The rule as to the measure of damages in cases of breach of warranty was stated in Tatum vs. Mhor, 21 Ark.

"Where there is no warranty of the soundness of the property, but the seller makes wilfully false and fraudulent representations as to its soundness, the purchaser may, if he has paid the purchase money, elect, as in case of false warranty, to rescind the contract, by returning the property, etc., bring suit to recover back the purchase money, or to affirm the contract of sale, keep the property, and bring an action on the case against the seller to recover damages for the false and fraudulent representations. Or if the purchase money has not been paid, the purchaser may elect to rescind the contract of sale as above, and resist the recovery of the purchase money in toto, or to affirm the contract, keep the property and to an action for the purchase money, set up the false and fraudulent representations by way of recoupment, etc. Withers vs. Green, 9 How. 233; Harrington vs. Stratton, 22 Pick. 511, Ward vs. Reynold's 32 Ala. 393; Witney vs. Allaire 4 Denio 557; Same case 1 Hill 485; Same case 1 Comstock 305; Newberry vs. Garland 31 Barbour Sup. C. R. 128; Story on Sales Sec. 458, a; Sedgwick on Damages 295; Rotan vs. Nichols 21 Ark.; Sumner vs. Gray 4 Ark. 472.

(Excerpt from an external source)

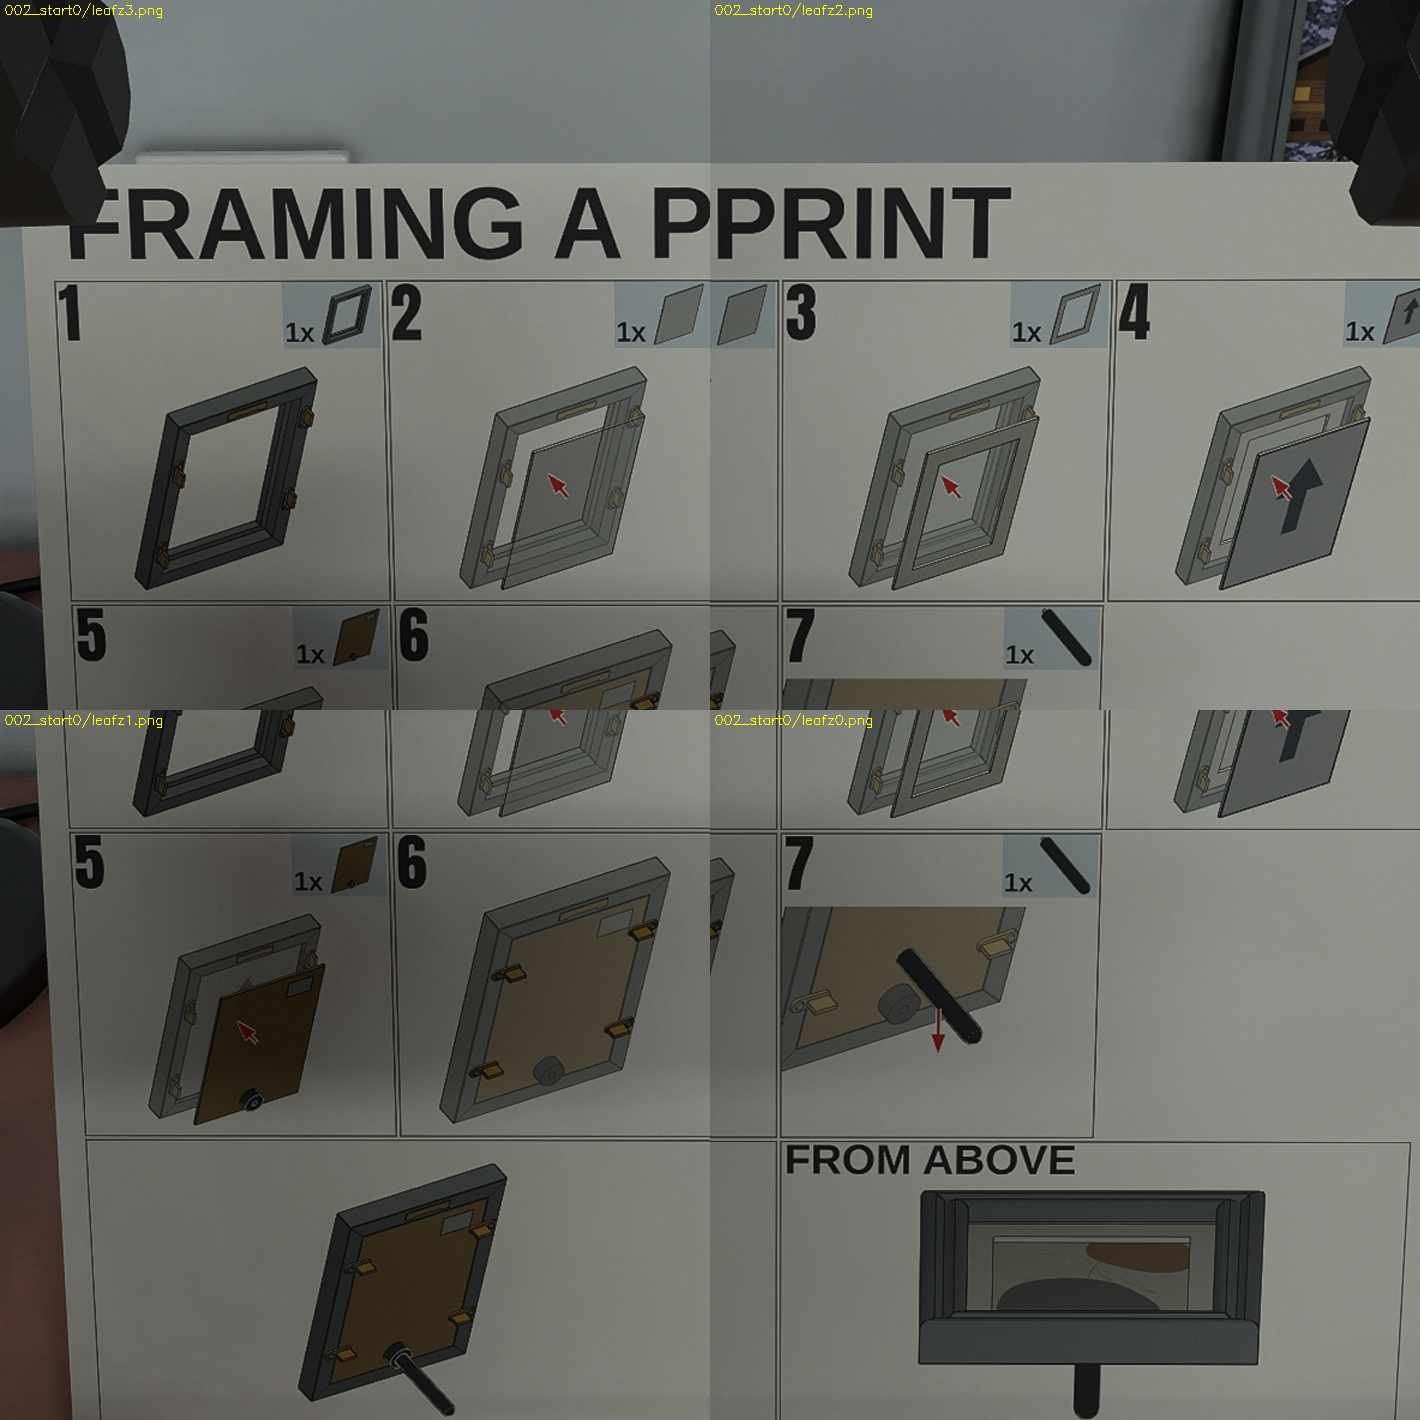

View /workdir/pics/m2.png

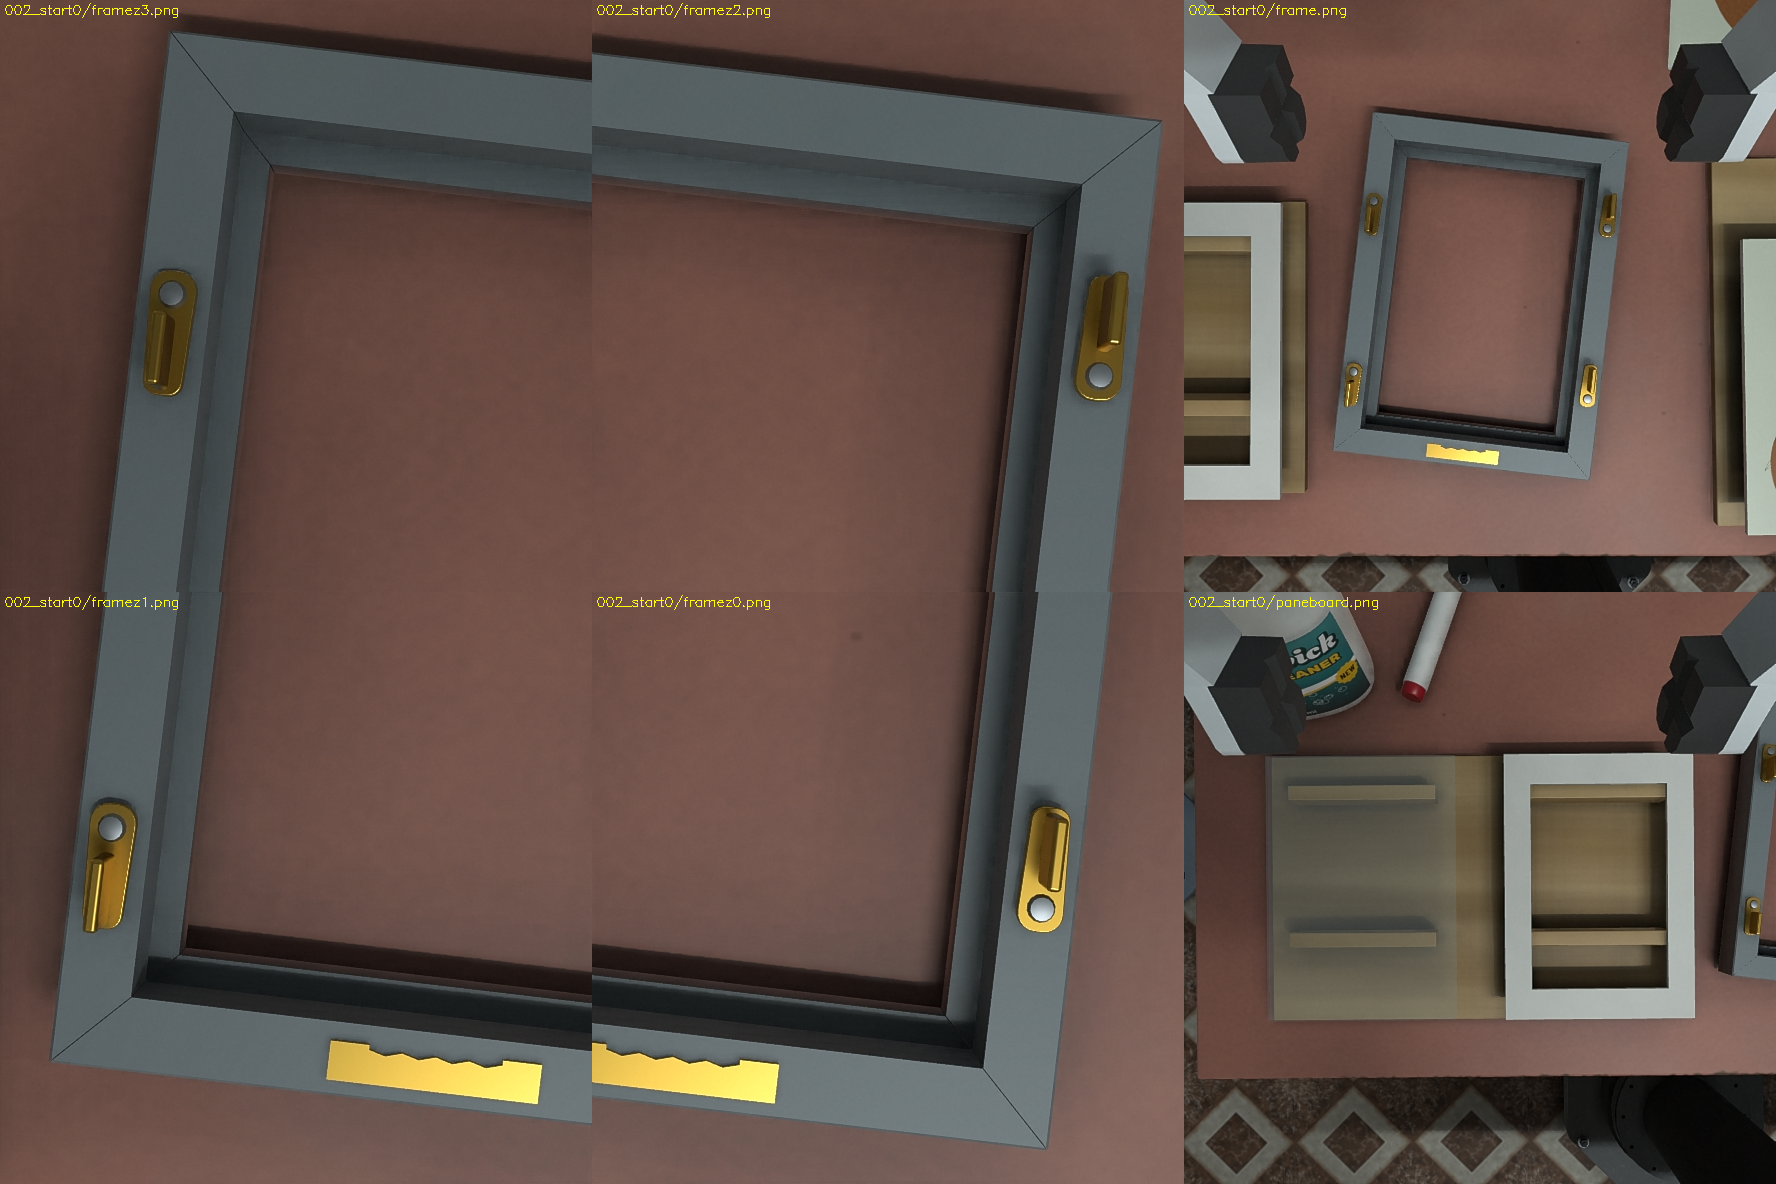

In actions for fraudulent representations, it must be shown that the vendor knew the representations to be false at the time of making them. In other words, the scienter, as it is termed must be proven. Same authorities.

In Johnson et al. vs. McDaniel, 15 Ark. 113, it was remarked by the Chief Justice, who delivered the opinion, that “if treated as an action on the case for deceit, or breach of the general duty of fairness required of men in their dealings, which would avoid the contract, it is obvious that the plaintiff here must have failed for want of proof of the scienter in the defendants, or of any effort on his part to return the slave." And this remark is relied on by the counsel for defendant in error, to sustain the instructions given by the court below, of its own motion,in the case now before us, in regard to proof of the return of the slave, under the counts for false representations. But the remark of the Chief Justice, referred to, w^-s not an adjudication by the court upon the point. The question, whether the purchaser of a slave is bound to return or offer to return him, before he can bring an action for deceit or false and fraudulent representations, by the seller, as to his soundness, was not before the court in that case. The action was upon a false warranty of the slave.